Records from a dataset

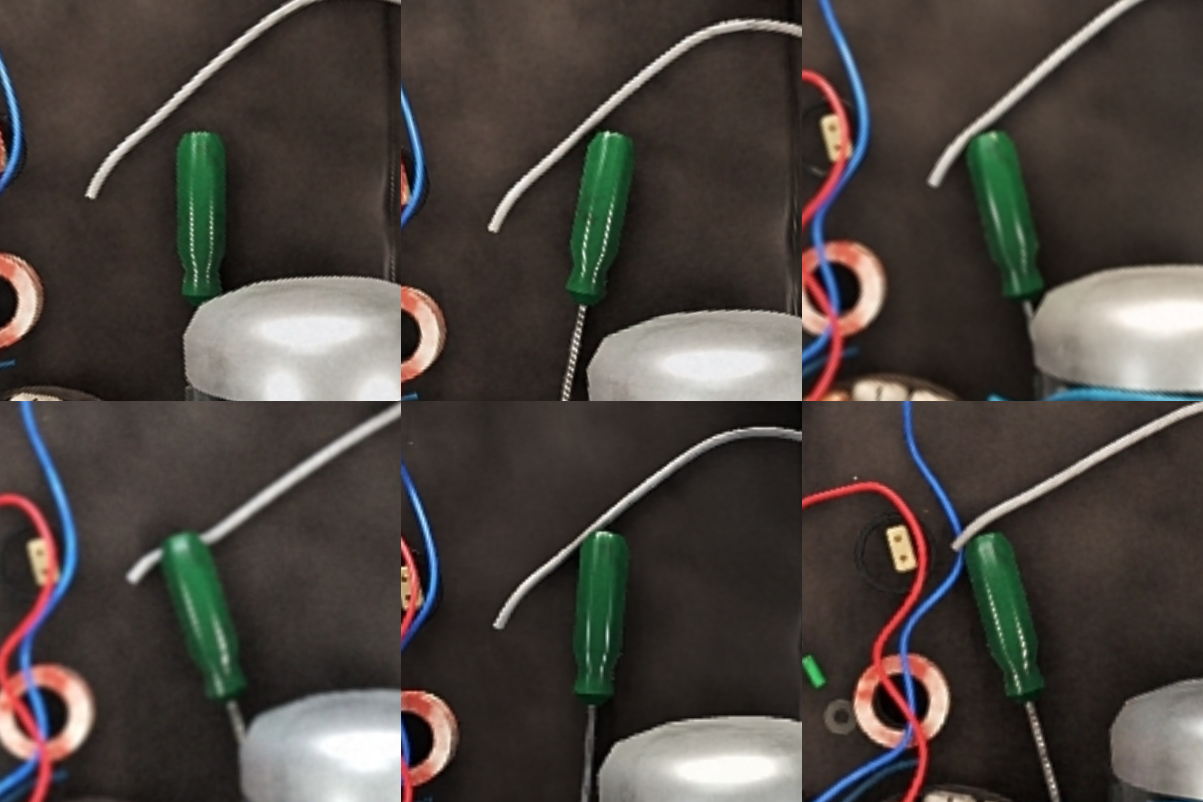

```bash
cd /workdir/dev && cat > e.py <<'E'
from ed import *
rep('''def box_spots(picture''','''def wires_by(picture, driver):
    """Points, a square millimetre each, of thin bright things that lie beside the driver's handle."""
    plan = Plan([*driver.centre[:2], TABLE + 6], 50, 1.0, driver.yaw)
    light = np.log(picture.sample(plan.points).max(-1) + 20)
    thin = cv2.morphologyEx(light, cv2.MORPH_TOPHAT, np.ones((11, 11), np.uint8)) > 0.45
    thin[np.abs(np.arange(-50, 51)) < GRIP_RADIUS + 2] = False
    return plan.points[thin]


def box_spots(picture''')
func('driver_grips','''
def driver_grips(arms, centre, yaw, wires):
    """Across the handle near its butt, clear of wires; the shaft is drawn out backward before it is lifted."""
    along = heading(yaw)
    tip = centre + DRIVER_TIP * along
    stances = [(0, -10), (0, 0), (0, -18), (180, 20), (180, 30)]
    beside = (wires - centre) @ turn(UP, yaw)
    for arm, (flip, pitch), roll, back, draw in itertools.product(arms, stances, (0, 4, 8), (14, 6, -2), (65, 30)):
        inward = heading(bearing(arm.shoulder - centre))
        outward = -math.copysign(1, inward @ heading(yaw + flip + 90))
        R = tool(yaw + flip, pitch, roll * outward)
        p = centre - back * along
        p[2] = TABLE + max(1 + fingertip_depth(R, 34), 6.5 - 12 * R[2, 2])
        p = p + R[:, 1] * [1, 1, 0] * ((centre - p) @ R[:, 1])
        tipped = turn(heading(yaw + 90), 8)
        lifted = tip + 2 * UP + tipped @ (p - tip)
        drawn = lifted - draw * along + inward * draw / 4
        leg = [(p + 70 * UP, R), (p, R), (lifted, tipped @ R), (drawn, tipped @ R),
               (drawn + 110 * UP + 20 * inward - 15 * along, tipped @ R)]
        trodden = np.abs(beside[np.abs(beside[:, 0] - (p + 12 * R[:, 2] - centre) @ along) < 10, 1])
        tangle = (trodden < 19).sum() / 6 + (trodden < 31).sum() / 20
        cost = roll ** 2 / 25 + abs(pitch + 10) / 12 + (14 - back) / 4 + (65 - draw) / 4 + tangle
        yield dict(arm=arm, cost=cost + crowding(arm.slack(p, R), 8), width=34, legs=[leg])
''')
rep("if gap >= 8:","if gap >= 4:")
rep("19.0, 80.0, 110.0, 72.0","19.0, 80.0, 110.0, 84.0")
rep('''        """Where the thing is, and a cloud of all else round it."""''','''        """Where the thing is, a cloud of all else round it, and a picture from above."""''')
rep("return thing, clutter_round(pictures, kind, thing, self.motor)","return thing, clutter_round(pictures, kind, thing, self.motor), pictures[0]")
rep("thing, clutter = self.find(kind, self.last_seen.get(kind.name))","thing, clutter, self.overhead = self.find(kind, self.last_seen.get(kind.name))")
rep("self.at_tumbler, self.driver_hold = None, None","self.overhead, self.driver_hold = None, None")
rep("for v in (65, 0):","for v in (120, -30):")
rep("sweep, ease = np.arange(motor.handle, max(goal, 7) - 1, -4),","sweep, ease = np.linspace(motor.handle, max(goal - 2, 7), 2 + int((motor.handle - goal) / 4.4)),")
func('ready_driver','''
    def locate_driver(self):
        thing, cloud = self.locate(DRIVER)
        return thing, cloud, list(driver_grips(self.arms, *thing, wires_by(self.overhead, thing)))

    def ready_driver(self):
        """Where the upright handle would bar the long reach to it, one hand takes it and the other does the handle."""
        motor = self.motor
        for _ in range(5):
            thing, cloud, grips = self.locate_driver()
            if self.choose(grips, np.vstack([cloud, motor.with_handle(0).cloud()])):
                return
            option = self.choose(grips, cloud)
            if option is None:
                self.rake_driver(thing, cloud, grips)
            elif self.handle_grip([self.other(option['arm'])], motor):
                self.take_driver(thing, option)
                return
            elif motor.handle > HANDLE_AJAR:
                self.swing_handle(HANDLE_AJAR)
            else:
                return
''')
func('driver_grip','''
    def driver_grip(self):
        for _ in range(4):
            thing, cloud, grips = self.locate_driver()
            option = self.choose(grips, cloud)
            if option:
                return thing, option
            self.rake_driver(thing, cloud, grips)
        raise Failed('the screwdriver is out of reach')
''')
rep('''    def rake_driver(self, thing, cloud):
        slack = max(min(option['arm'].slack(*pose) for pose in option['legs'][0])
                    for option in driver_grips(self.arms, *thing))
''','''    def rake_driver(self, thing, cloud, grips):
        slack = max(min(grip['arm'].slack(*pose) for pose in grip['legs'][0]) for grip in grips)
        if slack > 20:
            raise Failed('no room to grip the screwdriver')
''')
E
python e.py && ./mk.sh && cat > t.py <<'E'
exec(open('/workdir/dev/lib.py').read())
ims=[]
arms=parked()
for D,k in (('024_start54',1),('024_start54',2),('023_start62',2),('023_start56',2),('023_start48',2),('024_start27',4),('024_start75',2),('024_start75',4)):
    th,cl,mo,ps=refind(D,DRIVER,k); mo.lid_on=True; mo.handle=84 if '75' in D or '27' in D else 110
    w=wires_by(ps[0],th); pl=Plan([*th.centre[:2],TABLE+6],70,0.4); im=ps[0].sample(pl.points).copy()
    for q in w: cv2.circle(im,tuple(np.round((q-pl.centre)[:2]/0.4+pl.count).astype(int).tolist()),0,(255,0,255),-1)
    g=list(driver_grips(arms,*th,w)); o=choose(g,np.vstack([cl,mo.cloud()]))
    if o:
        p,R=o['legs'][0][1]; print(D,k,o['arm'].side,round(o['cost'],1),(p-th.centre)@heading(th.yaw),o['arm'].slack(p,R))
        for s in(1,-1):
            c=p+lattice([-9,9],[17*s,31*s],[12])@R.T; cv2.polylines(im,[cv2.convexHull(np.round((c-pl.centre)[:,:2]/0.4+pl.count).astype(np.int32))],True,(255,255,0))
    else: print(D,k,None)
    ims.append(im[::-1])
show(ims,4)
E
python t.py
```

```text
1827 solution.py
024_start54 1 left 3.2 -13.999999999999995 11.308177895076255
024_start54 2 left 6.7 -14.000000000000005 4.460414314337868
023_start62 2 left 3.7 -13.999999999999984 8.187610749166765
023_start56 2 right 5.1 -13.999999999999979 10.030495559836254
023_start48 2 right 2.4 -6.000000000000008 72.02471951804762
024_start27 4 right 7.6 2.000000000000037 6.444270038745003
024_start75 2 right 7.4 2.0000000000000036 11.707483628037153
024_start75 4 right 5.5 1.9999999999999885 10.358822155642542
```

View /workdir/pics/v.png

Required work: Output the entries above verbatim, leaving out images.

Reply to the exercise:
```bash
cd /workdir/dev && cat > e.py <<'E'
from ed import *
rep('''def box_spots(picture''','''def wires_by(picture, driver):
    """Points, a square millimetre each, of thin bright things that lie beside the driver's handle."""
    plan = Plan([*driver.centre[:2], TABLE + 6], 50, 1.0, driver.yaw)
    light = np.log(picture.sample(plan.points).max(-1) + 20)
    thin = cv2.morphologyEx(light, cv2.MORPH_TOPHAT, np.ones((11, 11), np.uint8)) > 0.45
    thin[np.abs(np.arange(-50, 51)) < GRIP_RADIUS + 2] = False
    return plan.points[thin]


def box_spots(picture''')
func('driver_grips','''
def driver_grips(arms, centre, yaw, wires):
    """Across the handle near its butt, clear of wires; the shaft is drawn out backward before it is lifted."""
    along = heading(yaw)
    tip = centre + DRIVER_TIP * along
    stances = [(0, -10), (0, 0), (0, -18), (180, 20), (180, 30)]
    beside = (wires - centre) @ turn(UP, yaw)
    for arm, (flip, pitch), roll, back, draw in itertools.product(arms, stances, (0, 4, 8), (14, 6, -2), (65, 30)):
        inward = heading(bearing(arm.shoulder - centre))
        outward = -math.copysign(1, inward @ heading(yaw + flip + 90))
        R = tool(yaw + flip, pitch, roll * outward)
        p = centre - back * along
        p[2] = TABLE + max(1 + fingertip_depth(R, 34), 6.5 - 12 * R[2, 2])
        p = p + R[:, 1] * [1, 1, 0] * ((centre - p) @ R[:, 1])
        tipped = turn(heading(yaw + 90), 8)
        lifted = tip + 2 * UP + tipped @ (p - tip)
        drawn = lifted - draw * along + inward * draw / 4
        leg = [(p + 70 * UP, R), (p, R), (lifted, tipped @ R), (drawn, tipped @ R),
               (drawn + 110 * UP + 20 * inward - 15 * along, tipped @ R)]
        trodden = np.abs(beside[np.abs(beside[:, 0] - (p + 12 * R[:, 2] - centre) @ along) < 10, 1])
        tangle = (trodden < 19).sum() / 6 + (trodden < 31).sum() / 20
        cost = roll ** 2 / 25 + abs(pitch + 10) / 12 + (14 - back) / 4 + (65 - draw) / 4 + tangle
        yield dict(arm=arm, cost=cost + crowding(arm.slack(p, R), 8), width=34, legs=[leg])
''')
rep("if gap >= 8:","if gap >= 4:")
rep("19.0, 80.0, 110.0, 72.0","19.0, 80.0, 110.0, 84.0")
rep('''        """Where the thing is, and a cloud of all else round it."""''','''        """Where the thing is, a cloud of all else round it, and a picture from above."""''')
rep("return thing, clutter_round(pictures, kind, thing, self.motor)","return thing, clutter_round(pictures, kind, thing, self.motor), pictures[0]")
rep("thing, clutter = self.find(kind, self.last_seen.get(kind.name))","thing, clutter, self.overhead = self.find(kind, self.last_seen.get(kind.name))")
rep("self.at_tumbler, self.driver_hold = None, None","self.overhead, self.driver_hold = None, None")
rep("for v in (65, 0):","for v in (120, -30):")
rep("sweep, ease = np.arange(motor.handle, max(goal, 7) - 1, -4),","sweep, ease = np.linspace(motor.handle, max(goal - 2, 7), 2 + int((motor.handle - goal) / 4.4)),")
func('ready_driver','''
    def locate_driver(self):
        thing, cloud = self.locate(DRIVER)
        return thing, cloud, list(driver_grips(self.arms, *thing, wires_by(self.overhead, thing)))

    def ready_driver(self):
        """Where the upright handle would bar the long reach to it, one hand takes it and the other does the handle."""
        motor = self.motor
        for _ in range(5):
            thing, cloud, grips = self.locate_driver()
            if self.choose(grips, np.vstack([cloud, motor.with_handle(0).cloud()])):
                return
            option = self.choose(grips, cloud)
            if option is None:
                self.rake_driver(thing, cloud, grips)
            elif self.handle_grip([self.other(option['arm'])], motor):
                self.take_driver(thing, option)
                return
            elif motor.handle > HANDLE_AJAR:
                self.swing_handle(HANDLE_AJAR)
            else:
                return
''')
func('driver_grip','''
    def driver_grip(self):
        for _ in range(4):
            thing, cloud, grips = self.locate_driver()
            option = self.choose(grips, cloud)
            if option:
                return thing, option
            self.rake_driver(thing, cloud, grips)
        raise Failed('the screwdriver is out of reach')
''')
rep('''    def rake_driver(self, thing, cloud):
        slack = max(min(option['arm'].slack(*pose) for pose in option['legs'][0])
                    for option in driver_grips(self.arms, *thing))
''','''    def rake_driver(self, thing, cloud, grips):
        slack = max(min(grip['arm'].slack(*pose) for pose in grip['legs'][0]) for grip in grips)
        if slack > 20:
            raise Failed('no room to grip the screwdriver')
''')
E
python e.py && ./mk.sh && cat > t.py <<'E'
exec(open('/workdir/dev/lib.py').read())
ims=[]
arms=parked()
for D,k in (('024_start54',1),('024_start54',2),('023_start62',2),('023_start56',2),('023_start48',2),('024_start27',4),('024_start75',2),('024_start75',4)):
    th,cl,mo,ps=refind(D,DRIVER,k); mo.lid_on=True; mo.handle=84 if '75' in D or '27' in D else 110
    w=wires_by(ps[0],th); pl=Plan([*th.centre[:2],TABLE+6],70,0.4); im=ps[0].sample(pl.points).copy()
    for q in w: cv2.circle(im,tuple(np.round((q-pl.centre)[:2]/0.4+pl.count).astype(int).tolist()),0,(255,0,255),-1)
    g=list(driver_grips(arms,*th,w)); o=choose(g,np.vstack([cl,mo.cloud()]))
    if o:
        p,R=o['legs'][0][1]; print(D,k,o['arm'].side,round(o['cost'],1),(p-th.centre)@heading(th.yaw),o['arm'].slack(p,R))
        for s in(1,-1):
            c=p+lattice([-9,9],[17*s,31*s],[12])@R.T; cv2.polylines(im,[cv2.convexHull(np.round((c-pl.centre)[:,:2]/0.4+pl.count).astype(np.int32))],True,(255,255,0))
    else: print(D,k,None)
    ims.append(im[::-1])
show(ims,4)
E
python t.py
```

```text
1827 solution.py
024_start54 1 left 3.2 -13.999999999999995 11.308177895076255
024_start54 2 left 6.7 -14.000000000000005 4.460414314337868
023_start62 2 left 3.7 -13.999999999999984 8.187610749166765
023_start56 2 right 5.1 -13.999999999999979 10.030495559836254
023_start48 2 right 2.4 -6.000000000000008 72.02471951804762
024_start27 4 right 7.6 2.000000000000037 6.444270038745003
024_start75 2 right 7.4 2.0000000000000036 11.707483628037153
024_start75 4 right 5.5 1.9999999999999885 10.358822155642542
```

View /workdir/pics/v.png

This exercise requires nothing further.